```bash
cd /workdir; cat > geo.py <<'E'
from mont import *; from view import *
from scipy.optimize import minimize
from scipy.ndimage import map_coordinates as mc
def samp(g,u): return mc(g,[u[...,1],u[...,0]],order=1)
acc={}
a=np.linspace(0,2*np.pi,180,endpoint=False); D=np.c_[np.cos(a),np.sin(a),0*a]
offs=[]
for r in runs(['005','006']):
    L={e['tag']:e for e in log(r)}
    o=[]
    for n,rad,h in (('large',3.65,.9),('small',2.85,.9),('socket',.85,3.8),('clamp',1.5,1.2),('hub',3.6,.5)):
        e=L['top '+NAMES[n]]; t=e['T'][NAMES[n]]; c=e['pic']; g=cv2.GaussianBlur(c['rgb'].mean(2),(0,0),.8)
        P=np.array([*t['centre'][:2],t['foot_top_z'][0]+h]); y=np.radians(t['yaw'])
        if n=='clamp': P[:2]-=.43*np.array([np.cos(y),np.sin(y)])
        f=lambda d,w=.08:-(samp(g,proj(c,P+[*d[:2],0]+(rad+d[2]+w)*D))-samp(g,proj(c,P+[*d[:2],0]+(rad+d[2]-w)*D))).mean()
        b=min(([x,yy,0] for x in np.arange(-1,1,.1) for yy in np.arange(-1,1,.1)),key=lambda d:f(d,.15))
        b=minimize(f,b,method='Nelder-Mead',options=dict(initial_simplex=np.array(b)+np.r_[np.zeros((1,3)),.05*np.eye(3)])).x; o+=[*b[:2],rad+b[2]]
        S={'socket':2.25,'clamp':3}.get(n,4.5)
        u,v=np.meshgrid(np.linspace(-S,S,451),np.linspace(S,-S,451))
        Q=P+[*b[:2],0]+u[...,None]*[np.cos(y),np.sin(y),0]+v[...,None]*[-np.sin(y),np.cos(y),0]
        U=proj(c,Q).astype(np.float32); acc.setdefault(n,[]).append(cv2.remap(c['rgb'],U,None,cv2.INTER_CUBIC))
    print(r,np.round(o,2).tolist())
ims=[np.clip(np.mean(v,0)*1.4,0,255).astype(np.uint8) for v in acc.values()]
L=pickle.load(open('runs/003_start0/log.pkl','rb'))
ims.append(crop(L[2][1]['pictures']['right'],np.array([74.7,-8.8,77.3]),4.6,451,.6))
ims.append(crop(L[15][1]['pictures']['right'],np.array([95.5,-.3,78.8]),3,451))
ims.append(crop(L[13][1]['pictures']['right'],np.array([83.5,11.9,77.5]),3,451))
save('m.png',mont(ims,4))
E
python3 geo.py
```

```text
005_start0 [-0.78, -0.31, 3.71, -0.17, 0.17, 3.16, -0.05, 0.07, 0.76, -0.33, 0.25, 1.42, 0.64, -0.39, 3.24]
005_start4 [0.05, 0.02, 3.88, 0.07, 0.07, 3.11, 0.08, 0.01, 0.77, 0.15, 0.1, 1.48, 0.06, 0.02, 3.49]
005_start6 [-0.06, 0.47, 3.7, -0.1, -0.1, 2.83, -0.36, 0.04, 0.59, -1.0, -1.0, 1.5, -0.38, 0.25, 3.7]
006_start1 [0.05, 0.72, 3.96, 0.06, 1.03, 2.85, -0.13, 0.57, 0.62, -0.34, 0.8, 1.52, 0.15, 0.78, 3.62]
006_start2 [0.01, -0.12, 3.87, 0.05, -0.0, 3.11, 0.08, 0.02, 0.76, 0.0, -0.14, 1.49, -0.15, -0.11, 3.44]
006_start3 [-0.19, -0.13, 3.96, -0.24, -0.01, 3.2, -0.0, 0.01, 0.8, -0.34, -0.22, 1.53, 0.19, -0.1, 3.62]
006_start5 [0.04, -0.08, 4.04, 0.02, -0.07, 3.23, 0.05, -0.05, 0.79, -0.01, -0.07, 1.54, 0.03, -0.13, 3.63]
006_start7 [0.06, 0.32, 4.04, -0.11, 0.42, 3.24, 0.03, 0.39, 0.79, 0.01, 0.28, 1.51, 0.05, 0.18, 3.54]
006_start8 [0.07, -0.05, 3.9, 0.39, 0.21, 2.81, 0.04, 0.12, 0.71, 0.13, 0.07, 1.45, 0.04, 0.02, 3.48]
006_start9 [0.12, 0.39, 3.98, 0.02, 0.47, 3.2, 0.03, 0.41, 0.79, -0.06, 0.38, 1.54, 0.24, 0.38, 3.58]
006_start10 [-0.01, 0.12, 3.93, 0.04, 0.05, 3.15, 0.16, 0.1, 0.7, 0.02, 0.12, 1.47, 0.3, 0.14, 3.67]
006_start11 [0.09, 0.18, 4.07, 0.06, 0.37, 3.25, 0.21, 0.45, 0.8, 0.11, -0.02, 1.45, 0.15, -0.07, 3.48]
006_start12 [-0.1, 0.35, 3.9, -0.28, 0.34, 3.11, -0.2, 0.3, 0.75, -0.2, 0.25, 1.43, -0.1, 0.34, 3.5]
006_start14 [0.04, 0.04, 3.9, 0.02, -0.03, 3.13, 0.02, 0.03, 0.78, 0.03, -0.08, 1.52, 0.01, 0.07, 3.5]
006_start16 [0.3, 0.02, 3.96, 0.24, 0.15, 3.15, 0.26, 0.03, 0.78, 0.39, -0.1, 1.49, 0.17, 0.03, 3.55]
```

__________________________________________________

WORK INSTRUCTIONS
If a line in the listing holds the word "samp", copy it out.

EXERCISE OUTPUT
def samp(g,u): return mc(g,[u[...,1],u[...,0]],order=1)
        f=lambda d,w=.08:-(samp(g,proj(c,P+[*d[:2],0]+(rad+d[2]+w)*D))-samp(g,proj(c,P+[*d[:2],0]+(rad+d[2]-w)*D))).mean()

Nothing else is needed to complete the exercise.